The committee included two Harvard Alums, one current senior, and an anthropology professor. The senior might have been the most taken with himself of the group. He was on the short side. (Don’t ask me how I could tell from only seeing him in a seated position; it may have been that his head wasn’t much higher than the mahogany table we all sat around in a distinctly fake, casual way; or, it might have been his attempt to act smarter than I think he was, that added to my impression that his legs most likely did not reach the floor.) It was he who threw out the first question. “Your application says that you have lived your entire life in a small New Hampshire town, of 3000 residents. Is there anything about your provincial life that might make you particularly equipped to take on the unique challenges of a school like Harvard, and then, potentially, to go out into the world at large and make an impact, a difference, in society at large?”

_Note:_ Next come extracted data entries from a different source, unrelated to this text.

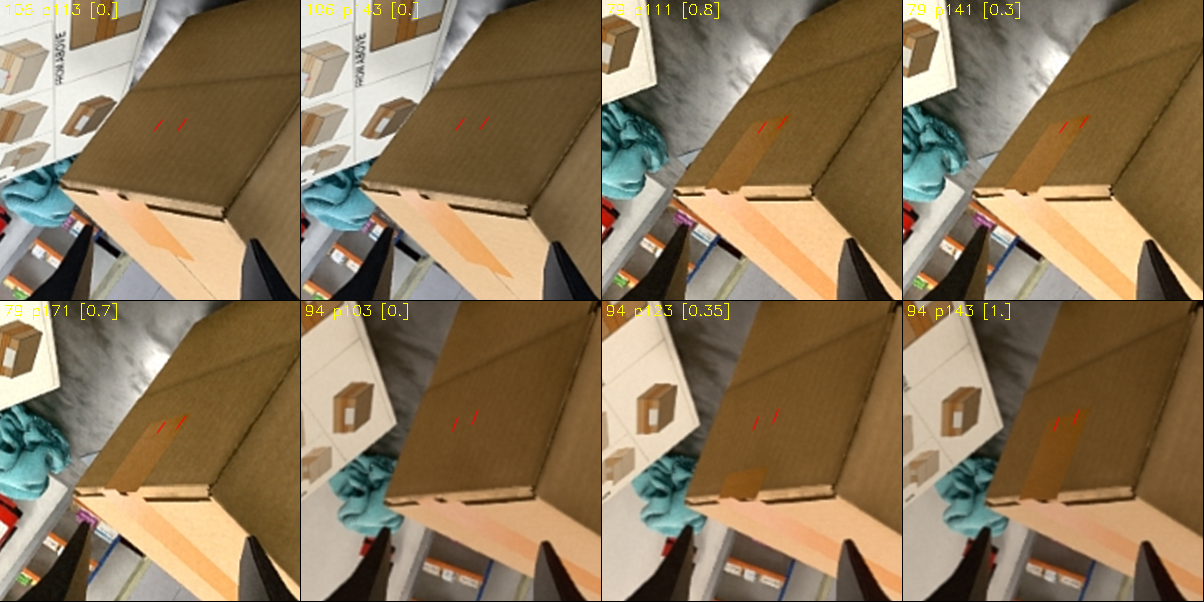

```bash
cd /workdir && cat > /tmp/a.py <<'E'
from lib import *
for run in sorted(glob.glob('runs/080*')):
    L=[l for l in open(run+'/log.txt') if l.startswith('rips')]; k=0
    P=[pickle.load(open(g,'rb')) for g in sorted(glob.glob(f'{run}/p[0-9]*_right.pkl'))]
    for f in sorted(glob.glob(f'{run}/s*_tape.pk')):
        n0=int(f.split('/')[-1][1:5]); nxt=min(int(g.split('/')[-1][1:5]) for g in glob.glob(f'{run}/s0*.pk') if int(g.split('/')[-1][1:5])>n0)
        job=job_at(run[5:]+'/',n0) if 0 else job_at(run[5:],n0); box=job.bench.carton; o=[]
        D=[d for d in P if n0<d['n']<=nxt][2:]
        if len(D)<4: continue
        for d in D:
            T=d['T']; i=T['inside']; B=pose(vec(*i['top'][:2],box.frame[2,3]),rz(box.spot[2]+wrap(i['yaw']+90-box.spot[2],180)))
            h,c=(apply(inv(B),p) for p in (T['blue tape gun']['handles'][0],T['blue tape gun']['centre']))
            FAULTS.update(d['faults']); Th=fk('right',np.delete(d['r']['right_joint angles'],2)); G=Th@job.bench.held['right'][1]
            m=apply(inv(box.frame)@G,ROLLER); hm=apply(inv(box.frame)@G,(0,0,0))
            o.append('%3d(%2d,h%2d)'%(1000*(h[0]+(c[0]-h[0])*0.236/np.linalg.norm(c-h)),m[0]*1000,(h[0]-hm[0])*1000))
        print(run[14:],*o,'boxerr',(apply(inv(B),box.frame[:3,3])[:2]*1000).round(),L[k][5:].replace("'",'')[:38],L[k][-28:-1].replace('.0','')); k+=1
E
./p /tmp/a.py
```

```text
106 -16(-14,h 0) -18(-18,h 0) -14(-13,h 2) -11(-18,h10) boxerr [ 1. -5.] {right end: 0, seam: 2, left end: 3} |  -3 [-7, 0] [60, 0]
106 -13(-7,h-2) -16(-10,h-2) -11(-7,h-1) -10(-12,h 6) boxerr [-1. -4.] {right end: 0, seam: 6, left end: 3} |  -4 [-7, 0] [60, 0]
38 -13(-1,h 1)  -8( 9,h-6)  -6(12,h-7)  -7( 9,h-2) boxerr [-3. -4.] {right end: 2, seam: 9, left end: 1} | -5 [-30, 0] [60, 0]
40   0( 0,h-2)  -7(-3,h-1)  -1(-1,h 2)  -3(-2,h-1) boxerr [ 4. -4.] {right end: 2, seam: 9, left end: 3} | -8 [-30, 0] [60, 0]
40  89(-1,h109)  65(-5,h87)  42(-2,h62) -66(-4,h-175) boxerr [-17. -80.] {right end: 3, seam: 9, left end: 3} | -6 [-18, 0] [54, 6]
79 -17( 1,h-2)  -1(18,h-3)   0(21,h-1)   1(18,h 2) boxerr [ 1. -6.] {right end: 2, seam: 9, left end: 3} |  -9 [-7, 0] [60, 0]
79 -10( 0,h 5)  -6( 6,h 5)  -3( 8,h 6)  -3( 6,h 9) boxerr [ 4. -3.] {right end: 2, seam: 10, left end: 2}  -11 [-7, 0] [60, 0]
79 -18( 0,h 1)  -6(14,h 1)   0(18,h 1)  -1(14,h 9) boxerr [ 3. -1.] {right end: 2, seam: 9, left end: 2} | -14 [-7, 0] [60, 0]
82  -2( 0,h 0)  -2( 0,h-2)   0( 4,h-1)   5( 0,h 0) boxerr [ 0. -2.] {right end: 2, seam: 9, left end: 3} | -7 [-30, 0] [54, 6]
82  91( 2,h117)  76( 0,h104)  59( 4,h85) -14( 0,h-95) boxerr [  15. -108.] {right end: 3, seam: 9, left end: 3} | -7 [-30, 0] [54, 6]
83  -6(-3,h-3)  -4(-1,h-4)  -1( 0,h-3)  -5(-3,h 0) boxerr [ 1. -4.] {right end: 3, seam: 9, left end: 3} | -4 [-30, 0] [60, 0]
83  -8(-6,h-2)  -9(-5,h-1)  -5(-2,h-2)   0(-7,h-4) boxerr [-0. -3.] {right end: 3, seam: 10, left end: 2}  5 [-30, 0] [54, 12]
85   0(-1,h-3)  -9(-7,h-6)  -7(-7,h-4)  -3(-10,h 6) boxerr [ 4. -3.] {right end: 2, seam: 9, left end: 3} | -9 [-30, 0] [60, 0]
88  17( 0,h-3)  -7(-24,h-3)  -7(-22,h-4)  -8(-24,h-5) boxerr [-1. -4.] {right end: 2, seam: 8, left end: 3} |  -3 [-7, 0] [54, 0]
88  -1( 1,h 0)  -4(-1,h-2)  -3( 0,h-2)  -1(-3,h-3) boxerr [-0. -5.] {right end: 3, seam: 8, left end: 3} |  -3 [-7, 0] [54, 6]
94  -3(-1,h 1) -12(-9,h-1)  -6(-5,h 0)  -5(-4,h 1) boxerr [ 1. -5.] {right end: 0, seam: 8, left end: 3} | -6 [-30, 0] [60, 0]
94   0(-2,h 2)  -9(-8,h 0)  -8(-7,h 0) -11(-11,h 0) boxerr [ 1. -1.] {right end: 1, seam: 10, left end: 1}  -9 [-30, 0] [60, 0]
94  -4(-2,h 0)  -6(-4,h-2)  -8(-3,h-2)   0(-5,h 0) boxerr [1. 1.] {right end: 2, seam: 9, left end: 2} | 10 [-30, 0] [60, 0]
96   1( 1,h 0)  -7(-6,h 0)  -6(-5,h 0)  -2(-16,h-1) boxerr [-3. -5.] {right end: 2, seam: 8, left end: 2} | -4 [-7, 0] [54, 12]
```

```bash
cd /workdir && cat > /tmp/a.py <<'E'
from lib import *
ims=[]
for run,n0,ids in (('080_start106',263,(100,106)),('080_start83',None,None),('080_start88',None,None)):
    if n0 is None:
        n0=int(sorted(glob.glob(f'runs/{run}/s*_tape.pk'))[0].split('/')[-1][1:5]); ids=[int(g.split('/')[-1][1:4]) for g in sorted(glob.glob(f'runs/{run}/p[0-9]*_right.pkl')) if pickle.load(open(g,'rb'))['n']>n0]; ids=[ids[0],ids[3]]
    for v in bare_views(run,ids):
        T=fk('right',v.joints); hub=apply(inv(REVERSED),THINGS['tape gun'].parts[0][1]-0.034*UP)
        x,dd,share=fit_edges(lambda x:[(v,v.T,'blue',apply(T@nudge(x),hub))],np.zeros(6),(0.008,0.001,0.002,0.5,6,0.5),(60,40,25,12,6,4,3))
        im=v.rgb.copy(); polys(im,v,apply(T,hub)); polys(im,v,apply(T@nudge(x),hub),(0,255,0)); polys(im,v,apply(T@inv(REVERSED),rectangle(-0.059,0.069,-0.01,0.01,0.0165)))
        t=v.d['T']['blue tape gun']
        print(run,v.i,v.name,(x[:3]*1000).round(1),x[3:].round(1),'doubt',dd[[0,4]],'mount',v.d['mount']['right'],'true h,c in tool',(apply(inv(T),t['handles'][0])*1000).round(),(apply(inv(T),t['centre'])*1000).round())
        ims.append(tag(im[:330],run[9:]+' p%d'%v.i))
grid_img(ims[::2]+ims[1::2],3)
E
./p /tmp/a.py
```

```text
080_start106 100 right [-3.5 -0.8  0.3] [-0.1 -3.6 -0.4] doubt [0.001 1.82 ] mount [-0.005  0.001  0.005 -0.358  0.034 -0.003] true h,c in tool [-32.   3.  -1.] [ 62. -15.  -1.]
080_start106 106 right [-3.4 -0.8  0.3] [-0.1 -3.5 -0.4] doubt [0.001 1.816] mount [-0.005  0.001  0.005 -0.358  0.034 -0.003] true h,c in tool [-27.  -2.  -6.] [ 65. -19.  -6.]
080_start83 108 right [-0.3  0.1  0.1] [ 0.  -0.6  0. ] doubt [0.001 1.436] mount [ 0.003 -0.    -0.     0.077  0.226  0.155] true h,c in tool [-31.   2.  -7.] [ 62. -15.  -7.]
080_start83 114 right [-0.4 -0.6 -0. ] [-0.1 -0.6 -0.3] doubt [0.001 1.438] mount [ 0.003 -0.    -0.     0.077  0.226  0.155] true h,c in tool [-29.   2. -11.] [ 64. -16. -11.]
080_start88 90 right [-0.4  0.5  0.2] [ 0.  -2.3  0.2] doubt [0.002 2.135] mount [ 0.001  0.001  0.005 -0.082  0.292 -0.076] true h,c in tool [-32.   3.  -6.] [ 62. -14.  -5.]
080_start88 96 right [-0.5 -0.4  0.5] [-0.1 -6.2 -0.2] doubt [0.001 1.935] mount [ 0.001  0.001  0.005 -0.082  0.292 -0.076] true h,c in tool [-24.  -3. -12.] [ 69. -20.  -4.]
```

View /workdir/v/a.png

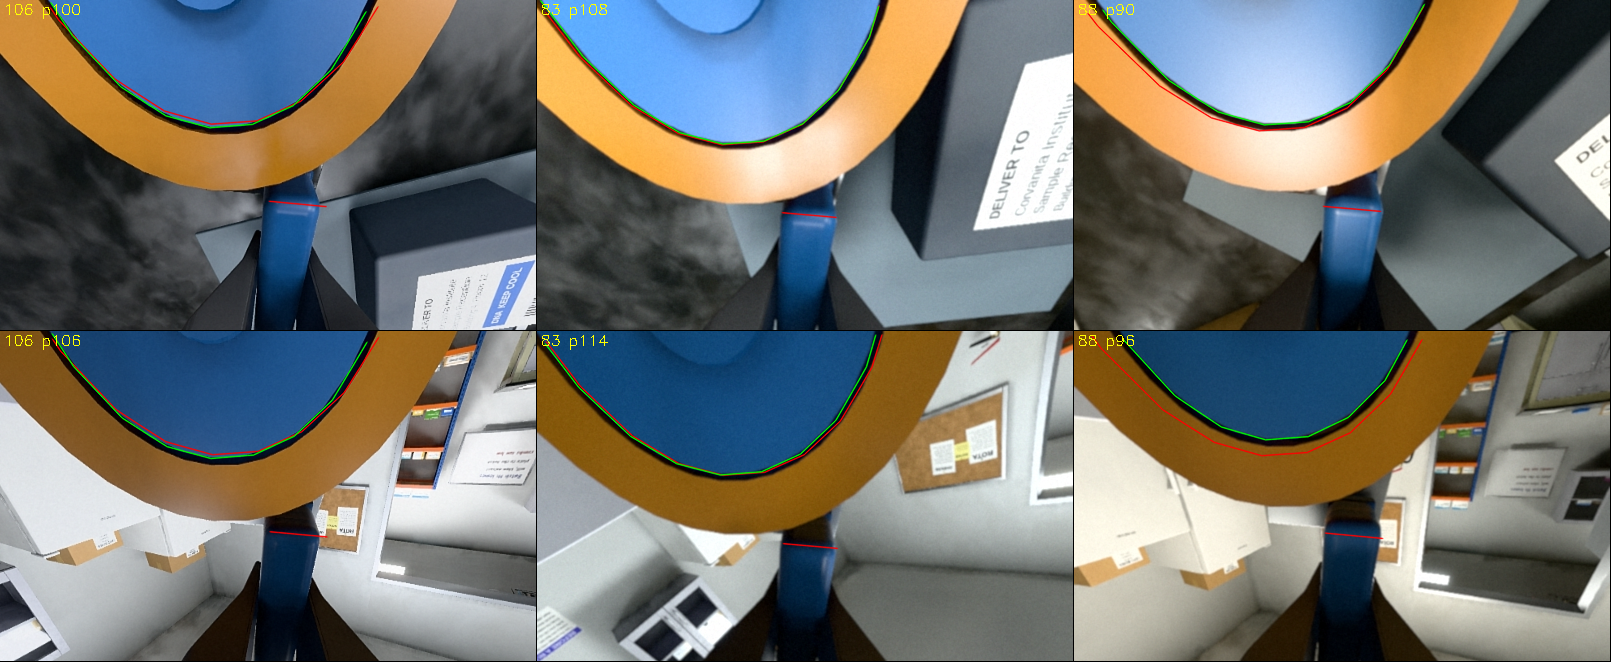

He’s got to be kidding! How seriously can one pretentious little Napoleon take himself? I could tell instantly that he must have been one of the boys from the club. One who comes from a family where the path includes an exclusive private school education until high school, and then it’s off to an elite boarding school. In addition to the best schools, the long line of family money also affords students like “Napoleon” private tutoring for hundreds of dollars an hour, expensive music lessons, and summers abroad mastering French or Spanish. Hours of impressive community service in places like Somalia, where he probably fund-raised an impressive amount of money so that he could institute programs designed to give the teens of some remote African village an Aids Education Program. What a lucky chap! He had it all, and now he was enjoying the challenge of getting to know a middle-American hick like me. I was probably more foreign to him then the Somaolian teens.
I felt the pressure to speak impressively weighing on me. I wanted these four strangers to hunger for me when I got up from the table to leave the wood paneled room at the Harvard Club. “My provincial life.” Was I even sure what that meant? I figured it had something to do with province, which means a small area, or a small town, I guessed, and then I found myself ranting about my job as Doc’s makeshift midwife.
“There was that time, when Doctor White and I drove ten miles into the woods, to deliver the Spaulding baby. Jack Spaulding and Jennifer Martin-Spauding were homesteaders who built their A-frame completely themselves from the Maple trees found in the woods around the property.” I spoke of the twenty-five degree below zero weather conditions, freezing the tears on our faces as wind seared our cheeks.